The final straw were the Bluetooth headphones though. Most of the time I’d have to manually select them 20 times as the output device so it sticks, and then it’d switch back to the speakers as soon as the call starts. Or I’d hear the other person through the correct device, but the they couldn’t hear me on Skype, but could on Google meet.

MX was pretty reliable otherwise.

Goingdown@sopuli.xyz on 13 Nov 18:39 next collapse

Also check your bios version. I had similar problems with usb-c and fans on HP Elitebook, they were fixed with bios upgrade.

Edit: I also had troubles waking from sleep. They were caused by wwan/lte modem, I disabled it on bios and now sleep works flawlessly.

AndrewZabar@lemmy.world on 13 Nov 21:44 next collapse

In my experience with new hardware, it’s always been Ubuntu that works it perfectly where everyone else is like “what’s that? I don’t know that hardware”
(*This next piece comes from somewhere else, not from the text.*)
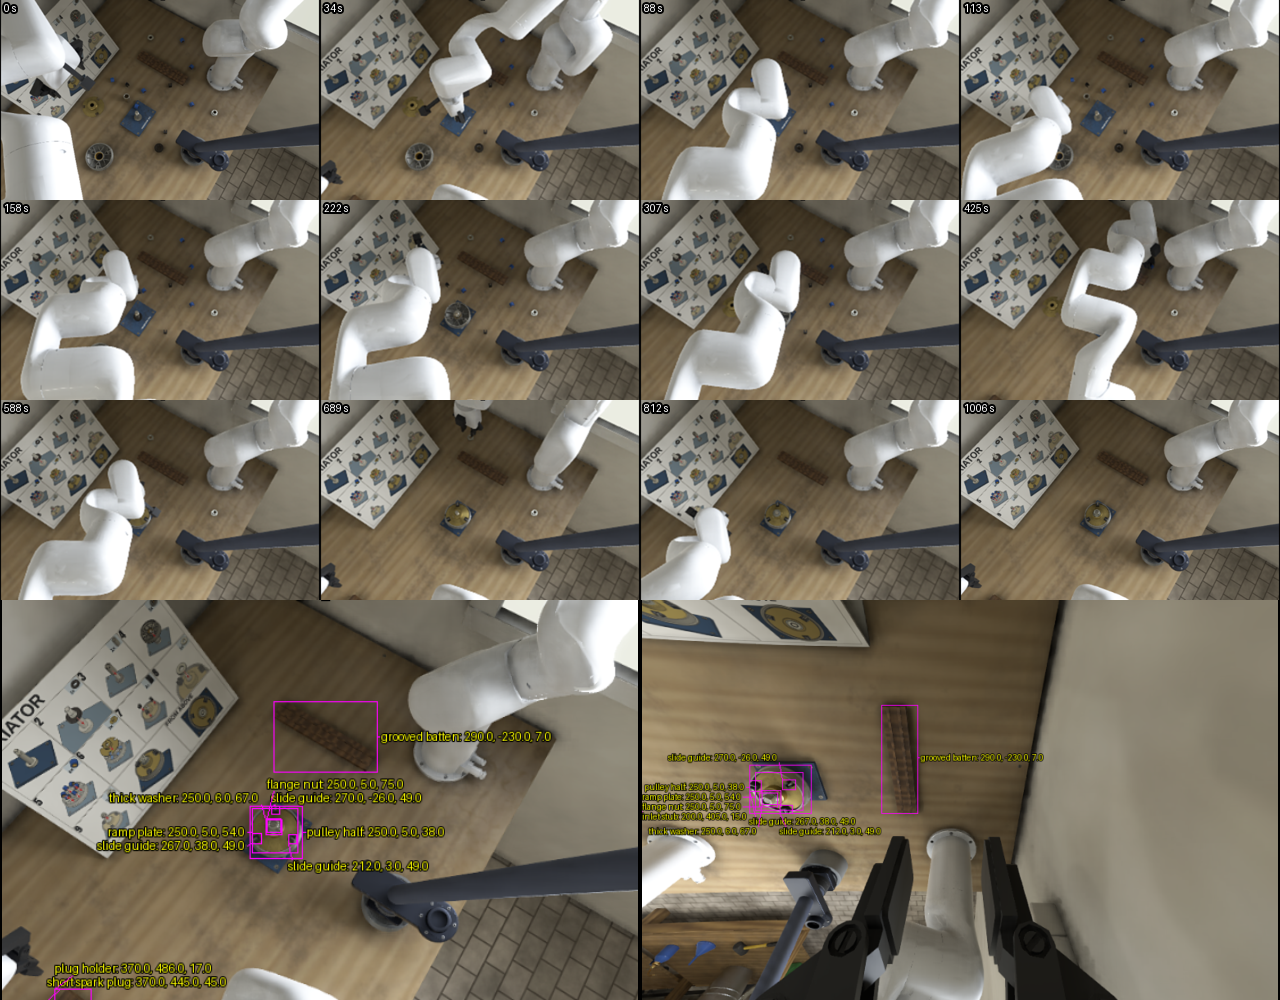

A while back I got a new laptop and the audio hardware would only work with Ubuntu which is fine because that’s what I was already using on the previous hardware. Ubuntu with KDE is a very solid setup.

dingdongitsabear@lemmy.ml on 14 Nov 12:14 collapse

the distros you tried were… adventurous, to say the least, none of those would even occur to me. the my rule of thumb is:

  1. fedora - for the newest hardware, you qualify big time, especially if RH was an initial choice for you
  2. ubuntu - middle of the road, best for the majority of users, excluding newest or really old hardware
  3. mint/debian - for older hardware

everything else is for hobbyists and/or special use cases, not for people expecting to do actual work.

MyNameIsRichard@lemmy.ml on 14 Nov 12:36 next collapse

I did actual work on openSUSE Tumbleweed for nearly eight years. It was completely reliable. Now I do actual work on Endeavour OS and so far it has been completely reliable. It has far exceeded my expectations.

isVeryLoud@lemmy.ca on 14 Nov 18:02 collapse

Debian testing is ok for newer hardware, if you’re more technically inclined.